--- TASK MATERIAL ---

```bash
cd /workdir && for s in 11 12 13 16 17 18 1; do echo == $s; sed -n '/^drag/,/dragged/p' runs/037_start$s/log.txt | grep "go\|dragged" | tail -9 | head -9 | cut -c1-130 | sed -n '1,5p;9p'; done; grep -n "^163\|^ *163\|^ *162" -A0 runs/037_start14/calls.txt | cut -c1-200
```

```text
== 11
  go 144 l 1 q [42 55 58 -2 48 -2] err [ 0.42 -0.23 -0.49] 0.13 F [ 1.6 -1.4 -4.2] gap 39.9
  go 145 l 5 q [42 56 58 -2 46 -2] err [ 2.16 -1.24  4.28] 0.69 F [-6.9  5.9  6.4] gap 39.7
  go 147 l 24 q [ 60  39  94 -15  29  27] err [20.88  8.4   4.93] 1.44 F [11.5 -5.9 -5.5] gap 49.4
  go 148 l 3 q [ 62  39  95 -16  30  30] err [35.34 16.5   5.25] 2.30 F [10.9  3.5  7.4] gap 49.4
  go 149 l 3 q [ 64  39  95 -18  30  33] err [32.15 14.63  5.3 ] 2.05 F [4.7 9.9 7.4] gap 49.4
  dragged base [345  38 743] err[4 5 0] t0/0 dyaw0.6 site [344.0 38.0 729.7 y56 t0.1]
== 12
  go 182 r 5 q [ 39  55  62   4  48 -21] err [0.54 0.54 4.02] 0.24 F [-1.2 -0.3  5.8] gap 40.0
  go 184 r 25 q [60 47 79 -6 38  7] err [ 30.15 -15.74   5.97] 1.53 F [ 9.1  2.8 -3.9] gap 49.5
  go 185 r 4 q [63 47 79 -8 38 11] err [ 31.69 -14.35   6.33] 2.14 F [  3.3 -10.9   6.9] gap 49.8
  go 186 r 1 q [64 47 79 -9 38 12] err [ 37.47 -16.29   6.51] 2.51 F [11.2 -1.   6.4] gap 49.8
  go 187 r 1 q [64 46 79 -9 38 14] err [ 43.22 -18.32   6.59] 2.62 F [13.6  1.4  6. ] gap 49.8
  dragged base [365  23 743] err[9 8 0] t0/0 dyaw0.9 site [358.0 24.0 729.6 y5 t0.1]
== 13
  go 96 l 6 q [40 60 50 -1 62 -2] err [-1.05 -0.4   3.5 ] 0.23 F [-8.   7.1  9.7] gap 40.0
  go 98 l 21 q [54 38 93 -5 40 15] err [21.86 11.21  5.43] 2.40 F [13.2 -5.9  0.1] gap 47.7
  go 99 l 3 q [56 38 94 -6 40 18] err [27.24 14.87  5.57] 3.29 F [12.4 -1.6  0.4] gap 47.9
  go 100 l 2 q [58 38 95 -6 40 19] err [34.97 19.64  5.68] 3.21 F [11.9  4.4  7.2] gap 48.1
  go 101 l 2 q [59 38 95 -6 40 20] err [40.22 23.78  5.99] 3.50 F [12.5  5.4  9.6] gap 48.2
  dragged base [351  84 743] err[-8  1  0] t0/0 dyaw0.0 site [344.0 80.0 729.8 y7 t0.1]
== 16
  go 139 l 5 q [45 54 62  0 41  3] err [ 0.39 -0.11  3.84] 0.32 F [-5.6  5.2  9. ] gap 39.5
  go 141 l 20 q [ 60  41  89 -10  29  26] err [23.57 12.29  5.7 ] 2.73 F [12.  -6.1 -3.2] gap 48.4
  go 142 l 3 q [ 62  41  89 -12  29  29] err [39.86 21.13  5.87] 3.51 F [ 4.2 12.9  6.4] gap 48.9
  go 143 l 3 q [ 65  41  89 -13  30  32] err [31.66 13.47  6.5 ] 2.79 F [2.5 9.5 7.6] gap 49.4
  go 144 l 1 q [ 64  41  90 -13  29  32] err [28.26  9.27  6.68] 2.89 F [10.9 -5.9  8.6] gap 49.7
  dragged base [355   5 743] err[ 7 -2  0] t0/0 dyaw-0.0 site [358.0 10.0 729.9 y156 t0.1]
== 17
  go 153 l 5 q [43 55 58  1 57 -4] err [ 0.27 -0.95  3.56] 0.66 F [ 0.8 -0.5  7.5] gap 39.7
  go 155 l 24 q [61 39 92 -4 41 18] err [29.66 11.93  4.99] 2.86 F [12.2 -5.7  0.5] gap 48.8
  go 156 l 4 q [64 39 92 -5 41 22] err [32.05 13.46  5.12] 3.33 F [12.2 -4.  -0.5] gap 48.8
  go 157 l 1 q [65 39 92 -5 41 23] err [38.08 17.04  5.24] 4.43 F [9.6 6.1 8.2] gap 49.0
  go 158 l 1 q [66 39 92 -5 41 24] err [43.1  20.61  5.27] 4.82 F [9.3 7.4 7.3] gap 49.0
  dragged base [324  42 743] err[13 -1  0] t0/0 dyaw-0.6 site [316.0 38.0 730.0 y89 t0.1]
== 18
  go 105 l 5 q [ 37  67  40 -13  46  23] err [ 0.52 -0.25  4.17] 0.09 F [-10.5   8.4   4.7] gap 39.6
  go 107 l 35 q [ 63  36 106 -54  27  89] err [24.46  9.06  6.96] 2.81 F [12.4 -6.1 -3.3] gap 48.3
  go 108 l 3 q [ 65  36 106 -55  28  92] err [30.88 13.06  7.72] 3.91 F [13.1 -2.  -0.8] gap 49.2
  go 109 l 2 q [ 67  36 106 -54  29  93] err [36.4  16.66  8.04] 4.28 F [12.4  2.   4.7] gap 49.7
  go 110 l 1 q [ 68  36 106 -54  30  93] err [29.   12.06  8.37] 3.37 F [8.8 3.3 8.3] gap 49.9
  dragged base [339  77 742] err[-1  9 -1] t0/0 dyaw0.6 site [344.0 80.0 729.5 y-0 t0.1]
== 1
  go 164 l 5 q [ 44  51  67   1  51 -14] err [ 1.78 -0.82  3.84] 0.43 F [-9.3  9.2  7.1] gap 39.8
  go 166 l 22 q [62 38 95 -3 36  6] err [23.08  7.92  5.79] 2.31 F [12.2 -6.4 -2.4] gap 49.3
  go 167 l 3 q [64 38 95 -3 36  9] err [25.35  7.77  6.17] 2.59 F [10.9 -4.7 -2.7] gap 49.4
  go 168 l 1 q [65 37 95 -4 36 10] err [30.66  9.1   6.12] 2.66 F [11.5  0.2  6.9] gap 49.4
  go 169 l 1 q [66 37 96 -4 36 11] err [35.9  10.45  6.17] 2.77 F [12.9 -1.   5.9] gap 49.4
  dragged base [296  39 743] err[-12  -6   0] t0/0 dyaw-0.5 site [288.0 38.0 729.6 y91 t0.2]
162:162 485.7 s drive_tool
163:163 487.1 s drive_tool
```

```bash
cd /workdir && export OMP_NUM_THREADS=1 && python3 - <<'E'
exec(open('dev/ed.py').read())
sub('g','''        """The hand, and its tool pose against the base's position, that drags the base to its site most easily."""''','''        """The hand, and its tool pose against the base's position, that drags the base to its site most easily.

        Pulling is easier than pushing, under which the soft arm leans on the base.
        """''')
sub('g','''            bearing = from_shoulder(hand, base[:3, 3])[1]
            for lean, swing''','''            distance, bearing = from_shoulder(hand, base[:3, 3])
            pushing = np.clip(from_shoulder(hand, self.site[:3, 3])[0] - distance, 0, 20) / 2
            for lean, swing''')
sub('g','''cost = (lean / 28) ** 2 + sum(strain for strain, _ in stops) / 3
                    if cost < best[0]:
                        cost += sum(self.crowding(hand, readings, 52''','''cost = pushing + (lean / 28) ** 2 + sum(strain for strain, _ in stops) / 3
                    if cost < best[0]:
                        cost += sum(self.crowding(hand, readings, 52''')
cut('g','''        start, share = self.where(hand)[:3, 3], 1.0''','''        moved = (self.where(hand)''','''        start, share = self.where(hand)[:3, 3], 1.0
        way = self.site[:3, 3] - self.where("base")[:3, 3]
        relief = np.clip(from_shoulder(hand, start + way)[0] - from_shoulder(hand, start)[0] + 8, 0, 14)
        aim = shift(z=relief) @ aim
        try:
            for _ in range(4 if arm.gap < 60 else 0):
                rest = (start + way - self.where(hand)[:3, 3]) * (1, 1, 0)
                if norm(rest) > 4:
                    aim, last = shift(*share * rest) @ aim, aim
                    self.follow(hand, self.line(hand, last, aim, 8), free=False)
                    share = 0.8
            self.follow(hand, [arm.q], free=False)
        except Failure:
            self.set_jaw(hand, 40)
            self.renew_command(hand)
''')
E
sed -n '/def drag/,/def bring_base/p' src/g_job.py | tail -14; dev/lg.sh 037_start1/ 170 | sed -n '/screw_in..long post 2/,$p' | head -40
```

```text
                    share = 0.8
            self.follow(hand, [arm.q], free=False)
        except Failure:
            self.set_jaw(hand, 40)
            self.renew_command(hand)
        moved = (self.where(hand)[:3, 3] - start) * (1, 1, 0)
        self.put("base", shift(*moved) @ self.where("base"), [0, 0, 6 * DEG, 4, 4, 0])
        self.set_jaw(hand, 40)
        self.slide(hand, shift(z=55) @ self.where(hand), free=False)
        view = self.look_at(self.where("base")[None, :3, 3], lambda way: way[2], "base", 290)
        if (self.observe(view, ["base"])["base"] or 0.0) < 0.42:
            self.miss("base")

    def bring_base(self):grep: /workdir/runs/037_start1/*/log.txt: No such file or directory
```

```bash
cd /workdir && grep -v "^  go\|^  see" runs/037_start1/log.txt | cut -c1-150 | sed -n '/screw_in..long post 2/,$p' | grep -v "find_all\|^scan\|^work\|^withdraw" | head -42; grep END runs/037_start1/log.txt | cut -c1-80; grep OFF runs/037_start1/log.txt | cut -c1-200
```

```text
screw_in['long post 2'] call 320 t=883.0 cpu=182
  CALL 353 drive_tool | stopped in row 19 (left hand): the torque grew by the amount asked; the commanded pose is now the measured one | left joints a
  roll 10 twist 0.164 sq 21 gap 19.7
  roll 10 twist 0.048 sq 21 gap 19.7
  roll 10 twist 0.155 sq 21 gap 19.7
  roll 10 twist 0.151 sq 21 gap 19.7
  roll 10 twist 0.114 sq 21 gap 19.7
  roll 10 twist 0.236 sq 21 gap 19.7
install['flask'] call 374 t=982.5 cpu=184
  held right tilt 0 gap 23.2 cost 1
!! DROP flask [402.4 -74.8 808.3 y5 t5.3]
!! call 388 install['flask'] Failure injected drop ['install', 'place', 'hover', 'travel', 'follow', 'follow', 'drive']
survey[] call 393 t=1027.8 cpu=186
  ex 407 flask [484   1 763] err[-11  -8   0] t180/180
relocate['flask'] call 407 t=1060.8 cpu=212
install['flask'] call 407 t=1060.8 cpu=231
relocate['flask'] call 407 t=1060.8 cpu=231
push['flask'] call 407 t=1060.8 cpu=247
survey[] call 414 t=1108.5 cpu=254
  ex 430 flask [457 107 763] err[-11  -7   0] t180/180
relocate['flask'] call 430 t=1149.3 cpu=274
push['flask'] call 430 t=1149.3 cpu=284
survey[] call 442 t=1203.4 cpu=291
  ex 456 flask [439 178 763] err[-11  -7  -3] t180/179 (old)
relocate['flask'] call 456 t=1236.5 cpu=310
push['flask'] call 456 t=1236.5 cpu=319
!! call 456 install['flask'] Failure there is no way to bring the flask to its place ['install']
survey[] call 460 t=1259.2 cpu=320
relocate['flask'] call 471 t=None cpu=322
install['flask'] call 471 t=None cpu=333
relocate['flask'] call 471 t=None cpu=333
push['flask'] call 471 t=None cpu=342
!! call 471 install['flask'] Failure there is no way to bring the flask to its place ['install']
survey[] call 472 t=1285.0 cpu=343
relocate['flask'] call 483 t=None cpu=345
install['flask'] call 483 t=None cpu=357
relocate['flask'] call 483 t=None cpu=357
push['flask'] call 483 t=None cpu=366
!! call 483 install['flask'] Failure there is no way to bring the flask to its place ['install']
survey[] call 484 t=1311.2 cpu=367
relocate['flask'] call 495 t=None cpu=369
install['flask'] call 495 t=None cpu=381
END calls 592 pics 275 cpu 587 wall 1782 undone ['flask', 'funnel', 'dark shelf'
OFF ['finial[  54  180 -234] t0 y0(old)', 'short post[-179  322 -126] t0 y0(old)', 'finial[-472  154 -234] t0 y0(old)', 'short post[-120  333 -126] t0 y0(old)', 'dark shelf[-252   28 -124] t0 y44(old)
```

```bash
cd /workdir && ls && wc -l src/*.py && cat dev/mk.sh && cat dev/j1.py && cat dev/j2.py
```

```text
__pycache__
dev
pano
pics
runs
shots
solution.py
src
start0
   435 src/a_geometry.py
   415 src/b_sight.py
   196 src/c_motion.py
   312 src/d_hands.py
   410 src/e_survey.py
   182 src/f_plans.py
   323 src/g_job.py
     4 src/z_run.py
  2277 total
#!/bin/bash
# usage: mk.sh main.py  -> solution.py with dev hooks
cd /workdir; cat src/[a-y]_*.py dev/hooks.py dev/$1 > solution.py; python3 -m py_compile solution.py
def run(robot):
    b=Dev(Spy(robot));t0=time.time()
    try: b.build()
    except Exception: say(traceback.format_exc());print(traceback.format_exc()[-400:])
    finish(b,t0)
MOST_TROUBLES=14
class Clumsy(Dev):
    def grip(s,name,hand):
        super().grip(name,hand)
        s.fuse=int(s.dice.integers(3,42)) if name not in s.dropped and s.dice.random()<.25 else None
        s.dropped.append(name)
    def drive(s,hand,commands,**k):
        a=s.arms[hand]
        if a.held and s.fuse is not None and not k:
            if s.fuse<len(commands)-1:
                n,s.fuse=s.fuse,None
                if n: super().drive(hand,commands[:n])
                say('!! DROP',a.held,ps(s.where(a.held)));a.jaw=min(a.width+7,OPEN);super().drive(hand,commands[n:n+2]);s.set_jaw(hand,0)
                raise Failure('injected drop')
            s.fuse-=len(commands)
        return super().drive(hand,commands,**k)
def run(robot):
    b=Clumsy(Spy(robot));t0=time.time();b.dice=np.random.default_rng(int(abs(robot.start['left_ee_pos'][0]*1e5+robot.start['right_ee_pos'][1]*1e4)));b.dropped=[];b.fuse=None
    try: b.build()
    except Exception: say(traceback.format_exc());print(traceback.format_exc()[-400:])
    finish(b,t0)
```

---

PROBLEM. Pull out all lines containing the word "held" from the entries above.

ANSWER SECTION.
  held right tilt 0 gap 23.2 cost 1
        if a.held and s.fuse is not None and not k:
                say('!! DROP',a.held,ps(s.where(a.held)));a.jaw=min(a.width+7,OPEN);super().drive(hand,commands[n:n+2]);s.set_jaw(hand,0)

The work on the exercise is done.